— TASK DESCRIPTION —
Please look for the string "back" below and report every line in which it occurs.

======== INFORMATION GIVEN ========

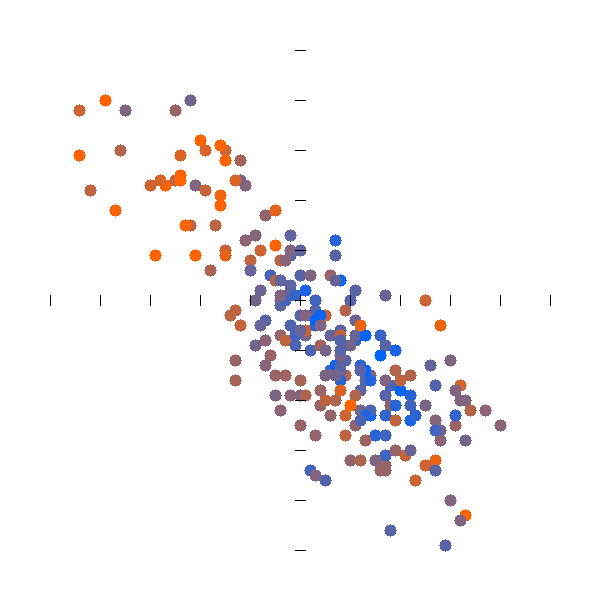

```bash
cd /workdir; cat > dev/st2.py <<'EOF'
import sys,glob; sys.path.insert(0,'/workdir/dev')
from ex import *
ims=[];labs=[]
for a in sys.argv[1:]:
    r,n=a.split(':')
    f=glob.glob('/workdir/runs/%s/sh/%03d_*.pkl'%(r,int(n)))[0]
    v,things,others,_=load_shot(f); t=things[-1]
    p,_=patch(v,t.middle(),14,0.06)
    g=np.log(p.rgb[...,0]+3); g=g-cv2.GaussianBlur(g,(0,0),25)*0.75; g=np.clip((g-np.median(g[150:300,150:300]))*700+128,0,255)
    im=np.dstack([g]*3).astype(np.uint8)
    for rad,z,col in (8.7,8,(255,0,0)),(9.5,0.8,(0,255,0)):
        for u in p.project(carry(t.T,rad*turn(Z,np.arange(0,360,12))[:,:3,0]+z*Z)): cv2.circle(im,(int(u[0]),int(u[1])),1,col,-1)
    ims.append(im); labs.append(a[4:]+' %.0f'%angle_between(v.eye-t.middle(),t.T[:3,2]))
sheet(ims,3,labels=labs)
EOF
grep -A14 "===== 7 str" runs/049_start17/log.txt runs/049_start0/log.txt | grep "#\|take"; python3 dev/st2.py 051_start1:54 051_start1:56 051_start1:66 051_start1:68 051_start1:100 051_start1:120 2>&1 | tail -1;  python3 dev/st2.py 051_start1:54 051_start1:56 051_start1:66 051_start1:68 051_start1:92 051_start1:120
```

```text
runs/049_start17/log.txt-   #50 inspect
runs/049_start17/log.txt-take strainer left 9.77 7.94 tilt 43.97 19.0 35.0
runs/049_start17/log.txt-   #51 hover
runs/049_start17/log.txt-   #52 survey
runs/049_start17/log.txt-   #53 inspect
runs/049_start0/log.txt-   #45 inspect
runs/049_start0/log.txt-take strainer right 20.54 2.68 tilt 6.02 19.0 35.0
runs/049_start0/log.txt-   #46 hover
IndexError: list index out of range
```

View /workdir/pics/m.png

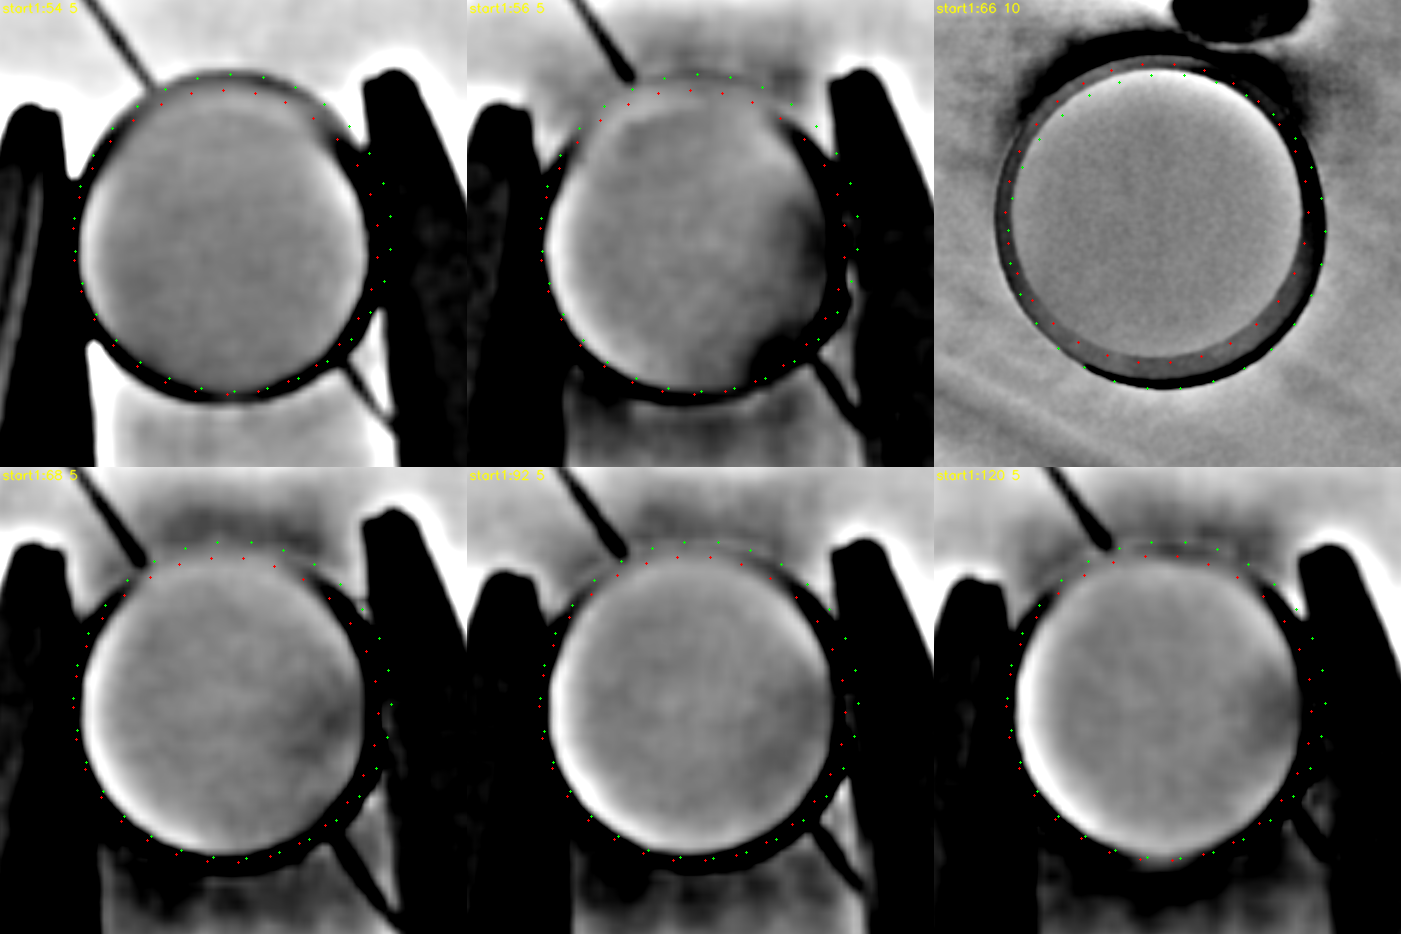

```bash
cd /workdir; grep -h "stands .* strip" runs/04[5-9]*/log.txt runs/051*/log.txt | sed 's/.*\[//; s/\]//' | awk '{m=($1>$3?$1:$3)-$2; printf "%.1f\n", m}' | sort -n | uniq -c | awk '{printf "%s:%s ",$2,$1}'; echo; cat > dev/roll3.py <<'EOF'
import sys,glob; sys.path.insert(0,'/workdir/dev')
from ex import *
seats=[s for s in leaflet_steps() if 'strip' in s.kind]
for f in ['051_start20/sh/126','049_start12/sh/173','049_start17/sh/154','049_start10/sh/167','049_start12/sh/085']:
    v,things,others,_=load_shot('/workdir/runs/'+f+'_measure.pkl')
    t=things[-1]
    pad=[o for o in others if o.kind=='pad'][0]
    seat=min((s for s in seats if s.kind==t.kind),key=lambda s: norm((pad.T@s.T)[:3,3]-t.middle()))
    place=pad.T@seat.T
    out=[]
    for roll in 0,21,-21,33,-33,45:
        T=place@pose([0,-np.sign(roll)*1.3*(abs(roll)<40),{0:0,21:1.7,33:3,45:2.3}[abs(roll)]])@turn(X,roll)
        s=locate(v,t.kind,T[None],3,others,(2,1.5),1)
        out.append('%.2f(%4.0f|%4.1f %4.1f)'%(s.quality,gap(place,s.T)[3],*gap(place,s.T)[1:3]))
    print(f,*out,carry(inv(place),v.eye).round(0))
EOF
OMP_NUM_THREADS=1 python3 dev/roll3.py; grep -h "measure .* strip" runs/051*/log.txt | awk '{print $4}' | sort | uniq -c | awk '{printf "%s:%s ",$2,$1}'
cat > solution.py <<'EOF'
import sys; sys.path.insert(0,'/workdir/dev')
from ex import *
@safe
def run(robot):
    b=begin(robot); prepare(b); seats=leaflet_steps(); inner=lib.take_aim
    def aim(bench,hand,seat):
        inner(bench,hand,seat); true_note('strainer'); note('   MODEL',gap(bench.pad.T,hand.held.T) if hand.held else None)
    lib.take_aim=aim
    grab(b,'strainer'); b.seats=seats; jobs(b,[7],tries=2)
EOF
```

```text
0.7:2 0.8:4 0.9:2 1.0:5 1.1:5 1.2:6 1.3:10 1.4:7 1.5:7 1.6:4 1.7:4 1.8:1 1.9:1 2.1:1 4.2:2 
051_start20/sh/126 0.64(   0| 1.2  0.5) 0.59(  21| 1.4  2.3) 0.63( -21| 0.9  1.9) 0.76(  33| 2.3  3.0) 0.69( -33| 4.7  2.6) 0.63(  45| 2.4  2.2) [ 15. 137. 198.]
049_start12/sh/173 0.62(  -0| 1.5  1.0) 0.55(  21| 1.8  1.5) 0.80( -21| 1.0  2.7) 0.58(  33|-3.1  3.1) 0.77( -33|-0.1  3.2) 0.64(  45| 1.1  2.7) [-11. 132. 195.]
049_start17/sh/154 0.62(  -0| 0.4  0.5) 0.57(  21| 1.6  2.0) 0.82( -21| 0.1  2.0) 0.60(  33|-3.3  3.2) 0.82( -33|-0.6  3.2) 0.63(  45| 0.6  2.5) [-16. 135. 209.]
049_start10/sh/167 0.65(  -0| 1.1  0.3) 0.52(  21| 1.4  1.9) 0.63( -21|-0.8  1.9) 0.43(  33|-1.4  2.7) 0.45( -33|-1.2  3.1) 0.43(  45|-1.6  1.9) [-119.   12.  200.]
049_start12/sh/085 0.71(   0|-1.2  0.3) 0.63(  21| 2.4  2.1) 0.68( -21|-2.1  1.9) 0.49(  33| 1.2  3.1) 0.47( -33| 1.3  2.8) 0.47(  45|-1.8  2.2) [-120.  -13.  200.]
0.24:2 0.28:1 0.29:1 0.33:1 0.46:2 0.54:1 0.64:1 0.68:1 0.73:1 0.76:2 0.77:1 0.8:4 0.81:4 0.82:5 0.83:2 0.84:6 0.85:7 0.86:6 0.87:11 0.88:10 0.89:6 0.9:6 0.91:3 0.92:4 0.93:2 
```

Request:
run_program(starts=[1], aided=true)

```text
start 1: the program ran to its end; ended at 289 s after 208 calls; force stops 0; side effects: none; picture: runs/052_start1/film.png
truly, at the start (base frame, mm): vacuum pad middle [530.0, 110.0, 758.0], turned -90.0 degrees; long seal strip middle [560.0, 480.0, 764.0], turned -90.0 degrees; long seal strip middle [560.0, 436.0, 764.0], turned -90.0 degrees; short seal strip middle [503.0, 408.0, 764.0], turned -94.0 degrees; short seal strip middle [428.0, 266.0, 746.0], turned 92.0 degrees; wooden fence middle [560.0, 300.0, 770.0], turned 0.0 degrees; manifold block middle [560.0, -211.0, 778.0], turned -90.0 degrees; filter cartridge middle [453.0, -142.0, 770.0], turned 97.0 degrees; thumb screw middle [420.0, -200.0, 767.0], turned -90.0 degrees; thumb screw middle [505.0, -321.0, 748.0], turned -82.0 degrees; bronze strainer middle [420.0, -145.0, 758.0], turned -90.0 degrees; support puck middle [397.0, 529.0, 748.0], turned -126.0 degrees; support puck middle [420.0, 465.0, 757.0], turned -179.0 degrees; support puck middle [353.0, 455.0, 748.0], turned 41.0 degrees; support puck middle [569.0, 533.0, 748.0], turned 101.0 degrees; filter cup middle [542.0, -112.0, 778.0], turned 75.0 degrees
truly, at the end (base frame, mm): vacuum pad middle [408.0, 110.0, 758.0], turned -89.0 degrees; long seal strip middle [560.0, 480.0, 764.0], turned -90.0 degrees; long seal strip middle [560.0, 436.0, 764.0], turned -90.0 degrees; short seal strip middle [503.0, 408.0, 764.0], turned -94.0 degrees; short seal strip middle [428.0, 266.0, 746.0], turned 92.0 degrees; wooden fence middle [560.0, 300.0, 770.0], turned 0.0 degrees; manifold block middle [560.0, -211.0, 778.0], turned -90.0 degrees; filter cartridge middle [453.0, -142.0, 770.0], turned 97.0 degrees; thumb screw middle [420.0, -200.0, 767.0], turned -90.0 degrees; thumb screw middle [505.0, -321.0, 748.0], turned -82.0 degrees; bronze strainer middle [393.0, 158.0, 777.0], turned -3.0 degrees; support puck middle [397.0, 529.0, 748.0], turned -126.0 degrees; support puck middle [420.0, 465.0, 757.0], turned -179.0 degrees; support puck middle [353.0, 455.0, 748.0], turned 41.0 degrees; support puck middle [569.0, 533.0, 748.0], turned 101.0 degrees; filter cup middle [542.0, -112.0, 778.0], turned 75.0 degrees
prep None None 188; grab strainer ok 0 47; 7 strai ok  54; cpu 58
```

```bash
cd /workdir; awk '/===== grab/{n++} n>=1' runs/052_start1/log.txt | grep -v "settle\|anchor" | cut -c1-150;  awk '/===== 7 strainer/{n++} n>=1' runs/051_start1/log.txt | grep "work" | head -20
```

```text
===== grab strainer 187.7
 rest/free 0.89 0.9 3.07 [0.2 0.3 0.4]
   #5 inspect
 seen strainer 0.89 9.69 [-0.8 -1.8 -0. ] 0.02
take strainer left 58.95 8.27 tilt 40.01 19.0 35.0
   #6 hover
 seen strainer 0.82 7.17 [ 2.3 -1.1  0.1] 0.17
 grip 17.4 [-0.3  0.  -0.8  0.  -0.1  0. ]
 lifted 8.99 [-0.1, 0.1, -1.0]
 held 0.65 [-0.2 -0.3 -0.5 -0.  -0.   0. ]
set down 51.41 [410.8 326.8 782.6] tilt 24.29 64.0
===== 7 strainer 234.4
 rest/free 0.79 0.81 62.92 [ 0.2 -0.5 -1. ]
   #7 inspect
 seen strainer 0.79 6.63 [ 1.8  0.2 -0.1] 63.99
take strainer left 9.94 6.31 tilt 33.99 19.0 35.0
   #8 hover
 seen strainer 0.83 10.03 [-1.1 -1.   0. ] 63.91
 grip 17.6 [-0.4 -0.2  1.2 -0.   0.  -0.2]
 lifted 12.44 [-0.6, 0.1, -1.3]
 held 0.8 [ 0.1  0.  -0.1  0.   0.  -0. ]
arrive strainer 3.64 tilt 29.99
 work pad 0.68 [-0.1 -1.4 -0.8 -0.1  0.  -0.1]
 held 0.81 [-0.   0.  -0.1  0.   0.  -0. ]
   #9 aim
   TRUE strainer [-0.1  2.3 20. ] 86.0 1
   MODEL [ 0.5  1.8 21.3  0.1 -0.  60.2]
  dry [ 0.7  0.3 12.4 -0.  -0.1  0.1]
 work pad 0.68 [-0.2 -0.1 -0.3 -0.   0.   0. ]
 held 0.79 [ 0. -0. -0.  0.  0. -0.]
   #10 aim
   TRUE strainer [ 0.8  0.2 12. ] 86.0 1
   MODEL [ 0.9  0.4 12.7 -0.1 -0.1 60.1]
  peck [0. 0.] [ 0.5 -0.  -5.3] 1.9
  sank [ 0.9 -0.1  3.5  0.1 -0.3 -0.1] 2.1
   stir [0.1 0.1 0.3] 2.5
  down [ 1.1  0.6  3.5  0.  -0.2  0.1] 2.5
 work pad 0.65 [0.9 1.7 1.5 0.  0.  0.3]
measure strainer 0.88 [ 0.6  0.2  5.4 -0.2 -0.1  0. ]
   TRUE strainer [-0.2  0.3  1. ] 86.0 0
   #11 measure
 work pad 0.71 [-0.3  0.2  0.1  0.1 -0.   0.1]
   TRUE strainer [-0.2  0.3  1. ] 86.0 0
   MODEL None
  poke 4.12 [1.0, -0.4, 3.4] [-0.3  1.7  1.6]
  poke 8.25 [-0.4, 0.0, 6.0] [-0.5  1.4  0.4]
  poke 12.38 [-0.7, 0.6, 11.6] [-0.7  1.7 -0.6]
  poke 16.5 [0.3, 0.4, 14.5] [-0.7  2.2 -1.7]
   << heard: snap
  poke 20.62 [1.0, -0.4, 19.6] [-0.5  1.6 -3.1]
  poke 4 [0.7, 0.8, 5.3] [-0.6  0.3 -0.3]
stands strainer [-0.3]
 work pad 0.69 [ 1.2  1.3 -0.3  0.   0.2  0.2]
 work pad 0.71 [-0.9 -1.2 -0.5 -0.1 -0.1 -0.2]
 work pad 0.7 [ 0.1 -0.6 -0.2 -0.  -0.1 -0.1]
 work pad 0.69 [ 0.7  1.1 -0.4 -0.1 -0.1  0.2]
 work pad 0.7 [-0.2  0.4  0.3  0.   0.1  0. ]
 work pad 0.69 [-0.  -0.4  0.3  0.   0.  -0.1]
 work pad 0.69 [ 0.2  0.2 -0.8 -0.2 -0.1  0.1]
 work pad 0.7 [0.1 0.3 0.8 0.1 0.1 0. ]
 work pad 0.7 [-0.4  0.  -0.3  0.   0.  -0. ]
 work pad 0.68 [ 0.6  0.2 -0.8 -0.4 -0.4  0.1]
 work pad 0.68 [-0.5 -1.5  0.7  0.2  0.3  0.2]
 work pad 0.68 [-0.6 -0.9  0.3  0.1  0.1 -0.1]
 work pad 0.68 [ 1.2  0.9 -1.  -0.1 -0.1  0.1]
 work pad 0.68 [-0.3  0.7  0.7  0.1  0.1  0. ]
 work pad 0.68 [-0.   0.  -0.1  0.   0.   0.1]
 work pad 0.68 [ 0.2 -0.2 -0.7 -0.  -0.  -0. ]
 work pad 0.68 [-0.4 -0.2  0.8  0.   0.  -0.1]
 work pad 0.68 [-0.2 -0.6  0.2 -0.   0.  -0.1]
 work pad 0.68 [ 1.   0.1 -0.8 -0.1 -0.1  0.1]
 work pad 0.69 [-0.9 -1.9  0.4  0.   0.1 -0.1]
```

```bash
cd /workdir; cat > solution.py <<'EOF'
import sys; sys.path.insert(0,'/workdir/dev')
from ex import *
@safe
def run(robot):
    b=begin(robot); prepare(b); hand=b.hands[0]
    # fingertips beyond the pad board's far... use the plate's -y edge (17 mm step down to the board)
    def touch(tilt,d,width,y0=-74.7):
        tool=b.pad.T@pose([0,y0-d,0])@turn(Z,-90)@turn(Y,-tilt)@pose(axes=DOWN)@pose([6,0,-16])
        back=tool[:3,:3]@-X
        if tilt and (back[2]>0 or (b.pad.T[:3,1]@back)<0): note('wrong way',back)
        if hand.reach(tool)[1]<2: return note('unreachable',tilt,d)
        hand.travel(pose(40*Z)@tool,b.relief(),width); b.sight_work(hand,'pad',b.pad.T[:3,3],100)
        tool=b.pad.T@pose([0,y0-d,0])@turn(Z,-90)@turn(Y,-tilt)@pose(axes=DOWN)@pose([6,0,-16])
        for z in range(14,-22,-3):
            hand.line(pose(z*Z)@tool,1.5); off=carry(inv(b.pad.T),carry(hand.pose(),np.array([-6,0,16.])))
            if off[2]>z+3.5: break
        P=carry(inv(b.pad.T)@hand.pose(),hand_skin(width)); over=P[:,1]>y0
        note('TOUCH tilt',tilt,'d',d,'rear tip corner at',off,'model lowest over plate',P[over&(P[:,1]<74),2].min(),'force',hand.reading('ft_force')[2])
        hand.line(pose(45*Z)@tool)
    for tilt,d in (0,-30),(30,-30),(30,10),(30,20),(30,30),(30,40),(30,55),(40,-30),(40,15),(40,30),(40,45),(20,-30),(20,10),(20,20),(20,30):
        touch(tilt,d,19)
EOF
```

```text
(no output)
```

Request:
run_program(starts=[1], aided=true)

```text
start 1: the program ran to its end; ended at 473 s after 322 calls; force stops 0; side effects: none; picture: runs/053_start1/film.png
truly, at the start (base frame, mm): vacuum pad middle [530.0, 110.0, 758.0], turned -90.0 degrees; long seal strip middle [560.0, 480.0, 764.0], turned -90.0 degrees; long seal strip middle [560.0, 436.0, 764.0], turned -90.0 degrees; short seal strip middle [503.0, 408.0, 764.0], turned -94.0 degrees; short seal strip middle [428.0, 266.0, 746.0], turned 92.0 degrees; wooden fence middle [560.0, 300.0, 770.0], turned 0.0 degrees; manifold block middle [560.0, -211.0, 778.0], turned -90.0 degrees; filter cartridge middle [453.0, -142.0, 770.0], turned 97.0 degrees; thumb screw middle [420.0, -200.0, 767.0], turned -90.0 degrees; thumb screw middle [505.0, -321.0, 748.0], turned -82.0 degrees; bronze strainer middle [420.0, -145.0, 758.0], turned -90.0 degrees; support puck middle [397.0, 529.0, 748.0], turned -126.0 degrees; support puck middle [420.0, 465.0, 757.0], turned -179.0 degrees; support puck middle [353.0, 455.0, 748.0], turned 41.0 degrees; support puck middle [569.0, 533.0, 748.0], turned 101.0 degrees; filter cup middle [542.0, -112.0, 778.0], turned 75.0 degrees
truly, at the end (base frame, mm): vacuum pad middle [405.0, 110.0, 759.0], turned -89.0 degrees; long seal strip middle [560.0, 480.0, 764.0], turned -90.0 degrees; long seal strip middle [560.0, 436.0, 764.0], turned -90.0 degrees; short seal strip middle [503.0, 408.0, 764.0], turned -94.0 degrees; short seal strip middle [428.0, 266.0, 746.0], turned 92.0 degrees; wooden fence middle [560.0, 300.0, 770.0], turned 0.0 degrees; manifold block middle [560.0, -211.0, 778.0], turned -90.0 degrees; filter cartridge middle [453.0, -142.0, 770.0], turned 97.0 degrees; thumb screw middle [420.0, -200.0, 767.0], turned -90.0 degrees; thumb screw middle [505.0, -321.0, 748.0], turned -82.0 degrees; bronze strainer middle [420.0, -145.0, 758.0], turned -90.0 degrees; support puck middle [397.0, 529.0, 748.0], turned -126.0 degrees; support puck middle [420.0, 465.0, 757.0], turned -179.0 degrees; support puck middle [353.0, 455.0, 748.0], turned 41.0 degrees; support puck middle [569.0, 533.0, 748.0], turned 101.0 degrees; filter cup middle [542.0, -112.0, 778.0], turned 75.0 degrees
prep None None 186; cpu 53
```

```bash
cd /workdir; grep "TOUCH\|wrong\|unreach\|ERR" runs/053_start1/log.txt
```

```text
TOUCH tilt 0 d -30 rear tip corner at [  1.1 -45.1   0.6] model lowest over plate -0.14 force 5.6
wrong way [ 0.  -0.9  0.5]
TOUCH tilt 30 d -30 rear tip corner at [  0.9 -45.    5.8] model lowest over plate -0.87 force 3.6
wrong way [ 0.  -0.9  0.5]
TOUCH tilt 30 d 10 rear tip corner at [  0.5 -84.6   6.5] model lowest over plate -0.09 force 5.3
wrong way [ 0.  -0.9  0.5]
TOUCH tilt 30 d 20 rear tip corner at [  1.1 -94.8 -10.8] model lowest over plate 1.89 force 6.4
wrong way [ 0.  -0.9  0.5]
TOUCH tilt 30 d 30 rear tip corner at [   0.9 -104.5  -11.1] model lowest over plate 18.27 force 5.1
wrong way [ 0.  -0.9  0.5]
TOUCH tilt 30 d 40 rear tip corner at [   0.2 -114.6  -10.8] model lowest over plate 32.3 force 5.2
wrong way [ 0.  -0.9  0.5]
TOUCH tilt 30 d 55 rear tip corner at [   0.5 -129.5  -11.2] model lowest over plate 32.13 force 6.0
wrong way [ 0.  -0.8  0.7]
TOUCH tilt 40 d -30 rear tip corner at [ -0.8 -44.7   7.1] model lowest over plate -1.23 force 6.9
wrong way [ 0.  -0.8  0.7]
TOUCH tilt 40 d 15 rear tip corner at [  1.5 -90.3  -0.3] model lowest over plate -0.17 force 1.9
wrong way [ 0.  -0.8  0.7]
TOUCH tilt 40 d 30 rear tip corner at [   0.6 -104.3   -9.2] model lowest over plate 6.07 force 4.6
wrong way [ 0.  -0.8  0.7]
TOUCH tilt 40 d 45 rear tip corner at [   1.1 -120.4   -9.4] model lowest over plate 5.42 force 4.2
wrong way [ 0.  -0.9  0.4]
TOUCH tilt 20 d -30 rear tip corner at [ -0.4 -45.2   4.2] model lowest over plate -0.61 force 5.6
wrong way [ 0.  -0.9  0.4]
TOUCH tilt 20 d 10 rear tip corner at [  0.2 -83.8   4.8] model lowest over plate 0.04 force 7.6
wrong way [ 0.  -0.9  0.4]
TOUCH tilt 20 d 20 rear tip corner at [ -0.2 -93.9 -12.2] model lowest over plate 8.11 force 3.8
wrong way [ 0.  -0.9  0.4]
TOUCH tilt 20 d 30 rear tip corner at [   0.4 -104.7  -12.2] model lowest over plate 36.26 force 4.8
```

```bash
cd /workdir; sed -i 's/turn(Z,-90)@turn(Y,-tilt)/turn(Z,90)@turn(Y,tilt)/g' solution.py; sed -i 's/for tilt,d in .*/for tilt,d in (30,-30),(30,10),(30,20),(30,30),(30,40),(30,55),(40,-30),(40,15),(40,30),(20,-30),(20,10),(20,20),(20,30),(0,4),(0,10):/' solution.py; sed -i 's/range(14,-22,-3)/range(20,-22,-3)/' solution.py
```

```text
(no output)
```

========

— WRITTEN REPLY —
        back=tool[:3,:3]@-X
        if tilt and (back[2]>0 or (b.pad.T[:3,1]@back)<0): note('wrong way',back)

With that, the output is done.